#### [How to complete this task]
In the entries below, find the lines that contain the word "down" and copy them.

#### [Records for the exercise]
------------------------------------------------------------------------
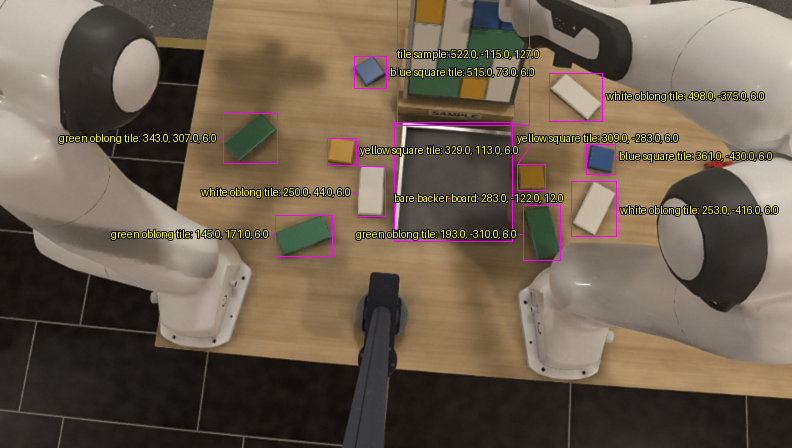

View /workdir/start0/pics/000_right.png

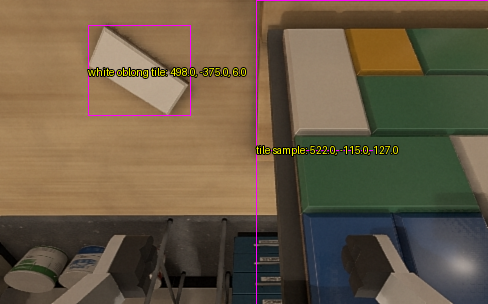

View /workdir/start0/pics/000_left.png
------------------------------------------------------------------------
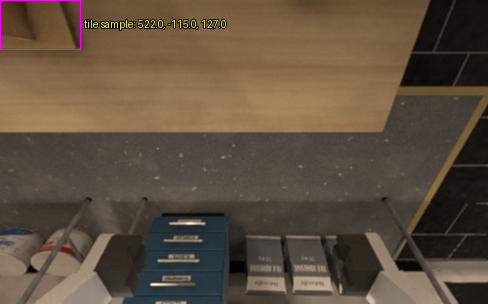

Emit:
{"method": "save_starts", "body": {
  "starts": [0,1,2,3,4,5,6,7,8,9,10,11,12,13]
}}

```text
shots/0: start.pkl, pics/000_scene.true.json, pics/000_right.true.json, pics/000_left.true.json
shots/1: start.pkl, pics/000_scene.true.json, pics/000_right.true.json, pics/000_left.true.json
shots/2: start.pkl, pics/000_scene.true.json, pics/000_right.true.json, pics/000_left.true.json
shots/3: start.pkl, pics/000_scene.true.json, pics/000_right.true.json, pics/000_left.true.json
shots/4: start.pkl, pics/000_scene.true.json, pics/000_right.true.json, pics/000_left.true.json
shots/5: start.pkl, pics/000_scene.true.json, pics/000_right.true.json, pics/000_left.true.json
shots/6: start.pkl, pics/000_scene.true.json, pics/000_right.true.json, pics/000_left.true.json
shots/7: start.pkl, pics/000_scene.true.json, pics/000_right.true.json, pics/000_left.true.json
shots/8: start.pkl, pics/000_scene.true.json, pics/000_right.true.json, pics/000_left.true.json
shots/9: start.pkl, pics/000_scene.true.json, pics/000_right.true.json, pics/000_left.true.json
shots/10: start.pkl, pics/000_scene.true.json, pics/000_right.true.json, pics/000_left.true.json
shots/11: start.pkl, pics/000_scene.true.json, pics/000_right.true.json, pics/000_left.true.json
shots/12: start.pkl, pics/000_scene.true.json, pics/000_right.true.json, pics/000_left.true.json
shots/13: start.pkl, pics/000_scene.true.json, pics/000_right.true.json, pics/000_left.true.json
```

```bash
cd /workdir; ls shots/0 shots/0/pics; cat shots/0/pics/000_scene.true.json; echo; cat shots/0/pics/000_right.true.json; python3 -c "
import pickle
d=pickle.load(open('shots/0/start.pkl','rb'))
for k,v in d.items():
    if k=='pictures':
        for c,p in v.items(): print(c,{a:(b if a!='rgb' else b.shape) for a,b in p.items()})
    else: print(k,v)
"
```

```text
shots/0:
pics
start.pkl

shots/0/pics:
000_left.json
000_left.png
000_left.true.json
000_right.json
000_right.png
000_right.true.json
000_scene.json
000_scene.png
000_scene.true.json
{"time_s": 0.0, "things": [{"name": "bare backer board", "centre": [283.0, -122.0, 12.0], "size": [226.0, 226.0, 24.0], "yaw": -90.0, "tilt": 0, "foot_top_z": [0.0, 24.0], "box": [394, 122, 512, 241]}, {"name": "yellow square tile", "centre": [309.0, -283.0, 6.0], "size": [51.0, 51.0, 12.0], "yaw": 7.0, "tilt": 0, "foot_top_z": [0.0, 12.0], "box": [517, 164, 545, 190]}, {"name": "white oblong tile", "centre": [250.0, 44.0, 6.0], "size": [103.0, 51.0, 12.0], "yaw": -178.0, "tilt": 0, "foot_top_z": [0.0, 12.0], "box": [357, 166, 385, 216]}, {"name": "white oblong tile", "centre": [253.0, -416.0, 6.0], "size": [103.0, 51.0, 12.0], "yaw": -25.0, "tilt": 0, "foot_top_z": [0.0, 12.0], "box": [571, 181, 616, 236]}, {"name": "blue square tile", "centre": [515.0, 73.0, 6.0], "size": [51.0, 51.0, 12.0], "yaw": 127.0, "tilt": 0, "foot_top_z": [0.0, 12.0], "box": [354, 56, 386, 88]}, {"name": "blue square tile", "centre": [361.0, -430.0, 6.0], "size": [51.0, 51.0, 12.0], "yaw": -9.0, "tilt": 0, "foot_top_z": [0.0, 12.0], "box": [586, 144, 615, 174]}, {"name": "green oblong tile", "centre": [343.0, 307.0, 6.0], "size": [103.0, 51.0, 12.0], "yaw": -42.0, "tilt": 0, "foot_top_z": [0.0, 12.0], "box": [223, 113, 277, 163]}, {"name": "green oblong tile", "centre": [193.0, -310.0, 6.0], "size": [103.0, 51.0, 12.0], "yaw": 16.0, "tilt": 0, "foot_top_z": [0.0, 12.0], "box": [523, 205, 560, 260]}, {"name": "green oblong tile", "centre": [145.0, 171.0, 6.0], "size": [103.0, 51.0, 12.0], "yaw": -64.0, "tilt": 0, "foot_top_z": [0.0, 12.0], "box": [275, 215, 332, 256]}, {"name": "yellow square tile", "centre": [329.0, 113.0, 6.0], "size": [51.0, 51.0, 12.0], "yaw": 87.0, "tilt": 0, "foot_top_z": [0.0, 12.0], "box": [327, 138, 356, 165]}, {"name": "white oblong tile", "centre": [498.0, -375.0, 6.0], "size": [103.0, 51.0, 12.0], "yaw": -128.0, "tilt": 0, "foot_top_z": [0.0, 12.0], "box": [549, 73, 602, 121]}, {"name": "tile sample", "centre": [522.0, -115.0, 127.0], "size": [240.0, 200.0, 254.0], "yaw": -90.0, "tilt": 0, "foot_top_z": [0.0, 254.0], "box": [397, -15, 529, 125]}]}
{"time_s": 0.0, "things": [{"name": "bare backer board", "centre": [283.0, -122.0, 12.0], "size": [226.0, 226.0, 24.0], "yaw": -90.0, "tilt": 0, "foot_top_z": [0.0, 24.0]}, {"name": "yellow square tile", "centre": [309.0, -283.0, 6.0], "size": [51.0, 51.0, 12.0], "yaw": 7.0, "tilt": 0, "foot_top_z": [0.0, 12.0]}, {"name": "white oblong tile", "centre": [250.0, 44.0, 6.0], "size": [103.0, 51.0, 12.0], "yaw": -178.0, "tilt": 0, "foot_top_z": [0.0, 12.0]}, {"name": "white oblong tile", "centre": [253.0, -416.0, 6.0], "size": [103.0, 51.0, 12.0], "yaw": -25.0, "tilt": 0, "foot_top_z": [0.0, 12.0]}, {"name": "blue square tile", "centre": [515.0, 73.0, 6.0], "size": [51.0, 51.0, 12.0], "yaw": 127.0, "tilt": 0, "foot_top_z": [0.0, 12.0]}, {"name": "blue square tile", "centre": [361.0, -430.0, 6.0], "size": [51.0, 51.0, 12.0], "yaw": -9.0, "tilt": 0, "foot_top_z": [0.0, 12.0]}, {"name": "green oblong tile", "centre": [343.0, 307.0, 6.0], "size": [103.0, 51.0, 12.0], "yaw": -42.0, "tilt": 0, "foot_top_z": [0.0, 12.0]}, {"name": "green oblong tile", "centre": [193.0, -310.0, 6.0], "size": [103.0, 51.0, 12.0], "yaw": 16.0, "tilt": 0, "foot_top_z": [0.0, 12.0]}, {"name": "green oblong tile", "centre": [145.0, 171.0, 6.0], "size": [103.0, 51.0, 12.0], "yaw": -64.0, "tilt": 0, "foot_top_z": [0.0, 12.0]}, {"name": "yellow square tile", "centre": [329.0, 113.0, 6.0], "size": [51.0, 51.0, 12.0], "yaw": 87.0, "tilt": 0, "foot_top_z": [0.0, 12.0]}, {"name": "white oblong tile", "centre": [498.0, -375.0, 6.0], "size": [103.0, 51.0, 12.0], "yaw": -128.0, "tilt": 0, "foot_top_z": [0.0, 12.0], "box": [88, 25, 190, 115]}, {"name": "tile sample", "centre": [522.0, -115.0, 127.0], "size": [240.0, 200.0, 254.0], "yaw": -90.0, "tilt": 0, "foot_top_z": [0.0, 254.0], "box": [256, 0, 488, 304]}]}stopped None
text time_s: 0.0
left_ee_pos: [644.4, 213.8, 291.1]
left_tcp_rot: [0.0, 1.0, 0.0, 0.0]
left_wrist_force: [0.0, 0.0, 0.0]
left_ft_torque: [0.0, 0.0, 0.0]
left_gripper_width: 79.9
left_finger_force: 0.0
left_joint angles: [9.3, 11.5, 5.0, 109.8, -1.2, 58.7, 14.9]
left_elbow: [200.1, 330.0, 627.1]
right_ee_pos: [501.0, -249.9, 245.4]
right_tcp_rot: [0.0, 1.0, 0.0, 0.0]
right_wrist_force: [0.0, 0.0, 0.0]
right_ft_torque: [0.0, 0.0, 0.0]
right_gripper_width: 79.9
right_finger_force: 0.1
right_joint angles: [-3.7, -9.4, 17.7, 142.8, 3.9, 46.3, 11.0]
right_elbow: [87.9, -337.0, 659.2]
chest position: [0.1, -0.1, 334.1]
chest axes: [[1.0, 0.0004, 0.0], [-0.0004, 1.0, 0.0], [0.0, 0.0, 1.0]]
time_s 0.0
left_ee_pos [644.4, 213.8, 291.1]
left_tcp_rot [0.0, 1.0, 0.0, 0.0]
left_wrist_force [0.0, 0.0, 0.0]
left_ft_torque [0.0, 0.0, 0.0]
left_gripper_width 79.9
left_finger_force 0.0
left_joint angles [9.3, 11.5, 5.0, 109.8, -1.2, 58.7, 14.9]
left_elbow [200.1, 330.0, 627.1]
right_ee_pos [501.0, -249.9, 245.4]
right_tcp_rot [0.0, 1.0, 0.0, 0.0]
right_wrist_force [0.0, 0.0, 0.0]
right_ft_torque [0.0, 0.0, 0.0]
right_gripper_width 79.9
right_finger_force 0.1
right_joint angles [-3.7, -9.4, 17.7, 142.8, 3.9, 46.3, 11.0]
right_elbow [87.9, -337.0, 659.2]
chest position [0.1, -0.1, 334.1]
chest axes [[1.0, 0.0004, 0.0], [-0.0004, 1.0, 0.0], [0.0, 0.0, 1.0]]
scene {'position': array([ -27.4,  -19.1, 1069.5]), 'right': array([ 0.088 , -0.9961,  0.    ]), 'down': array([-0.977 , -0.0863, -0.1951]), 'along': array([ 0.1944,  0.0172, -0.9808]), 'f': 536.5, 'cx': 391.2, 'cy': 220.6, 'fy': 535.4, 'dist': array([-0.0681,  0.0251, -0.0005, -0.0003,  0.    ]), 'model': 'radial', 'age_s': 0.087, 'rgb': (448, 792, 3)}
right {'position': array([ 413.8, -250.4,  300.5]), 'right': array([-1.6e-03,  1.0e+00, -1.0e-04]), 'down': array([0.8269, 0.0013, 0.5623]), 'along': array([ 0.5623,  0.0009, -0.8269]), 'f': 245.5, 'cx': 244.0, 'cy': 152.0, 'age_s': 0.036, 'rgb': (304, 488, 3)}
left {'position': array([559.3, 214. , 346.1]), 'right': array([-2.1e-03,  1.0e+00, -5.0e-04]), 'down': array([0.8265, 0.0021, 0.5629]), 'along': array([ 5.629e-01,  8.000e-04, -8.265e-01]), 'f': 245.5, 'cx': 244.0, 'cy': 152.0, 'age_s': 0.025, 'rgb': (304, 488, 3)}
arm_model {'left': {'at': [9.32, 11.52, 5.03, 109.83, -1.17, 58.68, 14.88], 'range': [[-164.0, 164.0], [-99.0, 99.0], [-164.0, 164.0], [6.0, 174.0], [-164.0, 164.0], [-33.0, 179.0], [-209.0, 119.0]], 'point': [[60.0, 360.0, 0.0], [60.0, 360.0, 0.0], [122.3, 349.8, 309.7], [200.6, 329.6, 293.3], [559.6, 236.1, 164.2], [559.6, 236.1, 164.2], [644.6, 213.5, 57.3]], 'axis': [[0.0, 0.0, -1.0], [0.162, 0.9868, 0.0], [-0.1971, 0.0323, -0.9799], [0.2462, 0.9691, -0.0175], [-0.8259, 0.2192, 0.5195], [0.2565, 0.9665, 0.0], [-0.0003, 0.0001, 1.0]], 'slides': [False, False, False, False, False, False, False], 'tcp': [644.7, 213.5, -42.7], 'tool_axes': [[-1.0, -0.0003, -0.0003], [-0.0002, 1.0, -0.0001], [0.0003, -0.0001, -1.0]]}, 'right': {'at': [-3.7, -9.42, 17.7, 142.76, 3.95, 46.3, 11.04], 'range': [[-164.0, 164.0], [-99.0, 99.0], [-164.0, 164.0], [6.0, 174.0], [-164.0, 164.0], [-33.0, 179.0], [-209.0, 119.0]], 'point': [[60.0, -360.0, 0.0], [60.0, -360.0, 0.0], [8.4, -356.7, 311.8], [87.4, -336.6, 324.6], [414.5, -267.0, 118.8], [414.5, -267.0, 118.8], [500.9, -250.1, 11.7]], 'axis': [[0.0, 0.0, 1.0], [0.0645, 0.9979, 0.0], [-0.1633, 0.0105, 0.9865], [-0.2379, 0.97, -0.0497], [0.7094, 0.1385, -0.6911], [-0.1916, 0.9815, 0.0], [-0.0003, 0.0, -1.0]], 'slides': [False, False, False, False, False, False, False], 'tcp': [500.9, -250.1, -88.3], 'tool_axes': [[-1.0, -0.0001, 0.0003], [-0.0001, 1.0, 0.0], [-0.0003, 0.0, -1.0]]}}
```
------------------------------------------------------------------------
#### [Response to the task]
scene {'position': array([ -27.4,  -19.1, 1069.5]), 'right': array([ 0.088 , -0.9961,  0.    ]), 'down': array([-0.977 , -0.0863, -0.1951]), 'along': array([ 0.1944,  0.0172, -0.9808]), 'f': 536.5, 'cx': 391.2, 'cy': 220.6, 'fy': 535.4, 'dist': array([-0.0681,  0.0251, -0.0005, -0.0003,  0.    ]), 'model': 'radial', 'age_s': 0.087, 'rgb': (448, 792, 3)}
right {'position': array([ 413.8, -250.4,  300.5]), 'right': array([-1.6e-03,  1.0e+00, -1.0e-04]), 'down': array([0.8269, 0.0013, 0.5623]), 'along': array([ 0.5623,  0.0009, -0.8269]), 'f': 245.5, 'cx': 244.0, 'cy': 152.0, 'age_s': 0.036, 'rgb': (304, 488, 3)}
left {'position': array([559.3, 214. , 346.1]), 'right': array([-2.1e-03,  1.0e+00, -5.0e-04]), 'down': array([0.8265, 0.0021, 0.5629]), 'along': array([ 5.629e-01,  8.000e-04, -8.265e-01]), 'f': 245.5, 'cx': 244.0, 'cy': 152.0, 'age_s': 0.025, 'rgb': (304, 488, 3)}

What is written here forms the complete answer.